Sixty-six soldiers can live in dignity, comfort and stability in what is Colma Veterans Village, an accessible community for veterans with low income in a brand-new building ensconced among eucalyptus trees and near bus stops, a BART station, restaurants and shopping centers.
Inaugurated last month after opening in August, the facility hosted its first commemoration of Veterans’ Day Nov. 8, the weekend prior to the federal holiday. The three-story building managed by national nonprofit Mercy Housing encourages socialization with a variety of communal spaces including a community garden.
A special feature is the pump building renovated into a social hall to promote fellowship.
Bataan Legacy Historical Society executive director Cecilia Gaerlan, who was unaware of the housing, expressed excitement when informed of it by INQUIRER.net.
“This is great news for veterans! They have made so much sacrifices for our country and we, who enjoy the freedom that they fought for, should support them especially during their time of need,” Gaerlan exclaimed.

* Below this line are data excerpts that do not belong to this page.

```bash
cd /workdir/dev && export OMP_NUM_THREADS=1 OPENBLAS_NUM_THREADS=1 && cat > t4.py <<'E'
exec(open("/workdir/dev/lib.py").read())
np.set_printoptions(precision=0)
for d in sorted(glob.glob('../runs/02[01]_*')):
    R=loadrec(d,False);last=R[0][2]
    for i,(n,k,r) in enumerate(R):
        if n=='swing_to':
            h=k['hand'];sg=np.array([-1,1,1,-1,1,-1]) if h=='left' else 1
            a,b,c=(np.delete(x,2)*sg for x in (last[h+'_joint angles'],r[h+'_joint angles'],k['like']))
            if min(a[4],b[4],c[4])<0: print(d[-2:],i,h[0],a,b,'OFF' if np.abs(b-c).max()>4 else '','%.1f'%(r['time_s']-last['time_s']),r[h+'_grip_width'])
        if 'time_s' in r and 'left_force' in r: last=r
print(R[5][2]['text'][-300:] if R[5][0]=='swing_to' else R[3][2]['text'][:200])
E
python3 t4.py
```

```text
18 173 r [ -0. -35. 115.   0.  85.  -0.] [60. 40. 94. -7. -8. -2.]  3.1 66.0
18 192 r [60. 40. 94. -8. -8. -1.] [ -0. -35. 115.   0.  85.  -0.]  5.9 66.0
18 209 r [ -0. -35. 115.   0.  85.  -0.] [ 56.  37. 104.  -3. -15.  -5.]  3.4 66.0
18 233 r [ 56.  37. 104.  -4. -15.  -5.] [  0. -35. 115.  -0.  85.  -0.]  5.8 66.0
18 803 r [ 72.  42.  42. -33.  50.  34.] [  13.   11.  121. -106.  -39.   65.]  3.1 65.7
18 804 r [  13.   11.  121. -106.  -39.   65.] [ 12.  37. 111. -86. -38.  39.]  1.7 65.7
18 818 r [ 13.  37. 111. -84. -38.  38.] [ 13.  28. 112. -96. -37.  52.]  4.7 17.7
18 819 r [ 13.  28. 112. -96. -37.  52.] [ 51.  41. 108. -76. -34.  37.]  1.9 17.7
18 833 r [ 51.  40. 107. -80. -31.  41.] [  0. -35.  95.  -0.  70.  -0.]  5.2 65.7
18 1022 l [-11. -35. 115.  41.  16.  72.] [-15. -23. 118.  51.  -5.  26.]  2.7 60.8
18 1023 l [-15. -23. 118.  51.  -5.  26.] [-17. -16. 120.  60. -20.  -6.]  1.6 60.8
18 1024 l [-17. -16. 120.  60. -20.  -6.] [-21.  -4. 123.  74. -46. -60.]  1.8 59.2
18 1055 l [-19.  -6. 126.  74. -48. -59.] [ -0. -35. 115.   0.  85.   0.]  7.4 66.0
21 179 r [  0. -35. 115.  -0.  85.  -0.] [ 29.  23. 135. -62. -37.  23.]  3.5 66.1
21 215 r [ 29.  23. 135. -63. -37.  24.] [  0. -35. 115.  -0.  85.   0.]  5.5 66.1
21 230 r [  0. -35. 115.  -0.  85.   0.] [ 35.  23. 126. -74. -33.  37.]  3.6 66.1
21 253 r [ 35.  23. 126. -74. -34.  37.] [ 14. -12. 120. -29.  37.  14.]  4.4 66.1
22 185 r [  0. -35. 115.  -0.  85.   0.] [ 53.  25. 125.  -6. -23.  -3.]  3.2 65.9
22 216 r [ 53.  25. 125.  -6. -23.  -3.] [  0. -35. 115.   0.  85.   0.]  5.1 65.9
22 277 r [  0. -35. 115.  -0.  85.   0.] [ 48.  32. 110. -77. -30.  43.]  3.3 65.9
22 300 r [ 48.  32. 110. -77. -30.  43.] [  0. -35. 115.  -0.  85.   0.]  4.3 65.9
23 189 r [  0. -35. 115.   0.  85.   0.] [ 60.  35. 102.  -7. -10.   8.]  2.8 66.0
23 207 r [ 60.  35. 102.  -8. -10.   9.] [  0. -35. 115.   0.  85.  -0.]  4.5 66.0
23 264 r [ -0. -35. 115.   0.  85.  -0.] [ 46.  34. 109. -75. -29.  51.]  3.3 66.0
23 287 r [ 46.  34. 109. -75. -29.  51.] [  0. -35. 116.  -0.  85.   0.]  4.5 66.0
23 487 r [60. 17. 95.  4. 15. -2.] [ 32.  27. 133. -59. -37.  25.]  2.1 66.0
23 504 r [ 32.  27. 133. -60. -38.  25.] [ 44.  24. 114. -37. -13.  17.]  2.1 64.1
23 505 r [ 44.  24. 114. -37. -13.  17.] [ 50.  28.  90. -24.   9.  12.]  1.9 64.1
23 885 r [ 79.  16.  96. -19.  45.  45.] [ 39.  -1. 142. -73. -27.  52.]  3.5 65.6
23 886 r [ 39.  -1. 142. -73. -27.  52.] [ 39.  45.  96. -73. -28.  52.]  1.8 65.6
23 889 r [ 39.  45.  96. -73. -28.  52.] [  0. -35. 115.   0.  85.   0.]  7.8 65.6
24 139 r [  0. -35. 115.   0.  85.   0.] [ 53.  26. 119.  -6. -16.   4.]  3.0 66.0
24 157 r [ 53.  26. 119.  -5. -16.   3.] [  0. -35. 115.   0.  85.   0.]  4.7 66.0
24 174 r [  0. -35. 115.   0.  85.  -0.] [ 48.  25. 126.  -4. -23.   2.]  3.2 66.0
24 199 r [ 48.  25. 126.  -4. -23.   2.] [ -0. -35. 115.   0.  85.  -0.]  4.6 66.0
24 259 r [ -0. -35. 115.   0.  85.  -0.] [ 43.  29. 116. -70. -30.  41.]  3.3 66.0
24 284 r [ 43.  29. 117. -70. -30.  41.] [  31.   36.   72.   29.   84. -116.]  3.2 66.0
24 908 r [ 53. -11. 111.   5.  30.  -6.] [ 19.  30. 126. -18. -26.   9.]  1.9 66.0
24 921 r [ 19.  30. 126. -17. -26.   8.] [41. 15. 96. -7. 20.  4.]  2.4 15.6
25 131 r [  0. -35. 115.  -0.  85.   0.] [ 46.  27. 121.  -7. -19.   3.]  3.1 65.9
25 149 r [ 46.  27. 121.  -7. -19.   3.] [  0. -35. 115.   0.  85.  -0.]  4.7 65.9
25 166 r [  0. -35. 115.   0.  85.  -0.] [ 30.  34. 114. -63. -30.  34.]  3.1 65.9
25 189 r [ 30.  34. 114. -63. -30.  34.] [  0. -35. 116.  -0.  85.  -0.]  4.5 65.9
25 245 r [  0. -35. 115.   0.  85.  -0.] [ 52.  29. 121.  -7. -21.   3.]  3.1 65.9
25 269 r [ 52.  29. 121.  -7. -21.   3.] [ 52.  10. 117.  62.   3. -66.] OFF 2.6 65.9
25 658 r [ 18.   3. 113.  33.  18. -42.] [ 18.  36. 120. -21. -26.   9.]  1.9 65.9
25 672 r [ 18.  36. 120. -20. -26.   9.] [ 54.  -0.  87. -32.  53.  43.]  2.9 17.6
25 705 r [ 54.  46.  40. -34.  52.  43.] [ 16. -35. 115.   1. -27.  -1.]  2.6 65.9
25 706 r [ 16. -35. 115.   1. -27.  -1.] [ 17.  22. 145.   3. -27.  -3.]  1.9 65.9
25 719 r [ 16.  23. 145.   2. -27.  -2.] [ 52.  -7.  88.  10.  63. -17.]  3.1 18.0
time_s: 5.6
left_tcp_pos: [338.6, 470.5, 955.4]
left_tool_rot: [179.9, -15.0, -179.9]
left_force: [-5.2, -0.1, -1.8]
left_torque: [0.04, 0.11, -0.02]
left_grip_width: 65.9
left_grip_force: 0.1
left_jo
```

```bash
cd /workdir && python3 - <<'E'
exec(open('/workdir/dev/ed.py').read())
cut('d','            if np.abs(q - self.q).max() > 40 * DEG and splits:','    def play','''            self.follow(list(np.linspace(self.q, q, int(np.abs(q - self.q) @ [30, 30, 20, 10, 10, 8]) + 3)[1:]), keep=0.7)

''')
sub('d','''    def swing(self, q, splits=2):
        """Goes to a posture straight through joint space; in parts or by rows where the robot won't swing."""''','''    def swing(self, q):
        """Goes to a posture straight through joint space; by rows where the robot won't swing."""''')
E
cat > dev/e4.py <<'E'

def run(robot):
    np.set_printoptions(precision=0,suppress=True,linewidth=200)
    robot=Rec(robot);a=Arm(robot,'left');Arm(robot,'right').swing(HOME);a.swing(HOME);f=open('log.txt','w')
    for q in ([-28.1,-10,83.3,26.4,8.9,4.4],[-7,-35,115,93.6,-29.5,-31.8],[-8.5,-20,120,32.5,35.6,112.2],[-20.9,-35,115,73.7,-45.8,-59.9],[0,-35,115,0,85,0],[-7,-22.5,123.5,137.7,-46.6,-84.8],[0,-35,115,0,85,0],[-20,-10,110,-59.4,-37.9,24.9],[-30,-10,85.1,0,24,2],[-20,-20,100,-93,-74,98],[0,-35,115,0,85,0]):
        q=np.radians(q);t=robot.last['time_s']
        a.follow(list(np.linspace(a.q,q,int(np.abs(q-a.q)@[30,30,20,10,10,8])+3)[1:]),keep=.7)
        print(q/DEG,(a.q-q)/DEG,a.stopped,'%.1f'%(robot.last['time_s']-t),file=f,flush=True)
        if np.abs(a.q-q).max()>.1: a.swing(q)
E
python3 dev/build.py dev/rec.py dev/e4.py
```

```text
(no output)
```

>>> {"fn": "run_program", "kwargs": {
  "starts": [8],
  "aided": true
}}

She said further: “All veterans, regardless of the war they fought in, must be appreciated and looked after, especially those in the twilight of their years like our WWII Filipino veterans,” said the WWII veteran’s daughter who led efforts to successfully include the contributions of Filipino soldiers in the revised history curriculum framework for California public schools, a first in the United States.
Gaerlan wondered about the application process, as did community advocate MC Canlas.
Canlas, who is working with HUD to reduce homelessness in the City and County of San Francisco, said Filipino WWII veterans may face challenges qualifying for said or similar housing because their service is categorized differently. For the same reason, advocates continue to fight for but are unable to secure equitable benefits for the Filipinos who fought with the United States Army Forces in the Far East in the 1940s.
Their advanced age is another barrier: Most WWII veterans are in their nineties.
Current Veterans Village residents are between the ages of over 30 to past 60, formerly homeless, and mostly with service-related disabilities.
Some 20 of the facility’s units are as yet unoccupied, but applications for the wait list closed in March.
“They want to do a good job of screening the applicants,” noted Colma Mayor Joanne del Rosario, who presided over the event program. Priority was given to residents of San Mateo County with low income. “Rent is 30% of their income.”
Commemoration day could not have been more picturesque with the bright autumn sun gilding the courtyard of 1670 Mission Road as veterans from the Army, Navy, Air Force and Marines gathered to be recognized. They served in various engagements – from Vietnam to Afghanistan. A lone female served a decade with Personnel in the Navy.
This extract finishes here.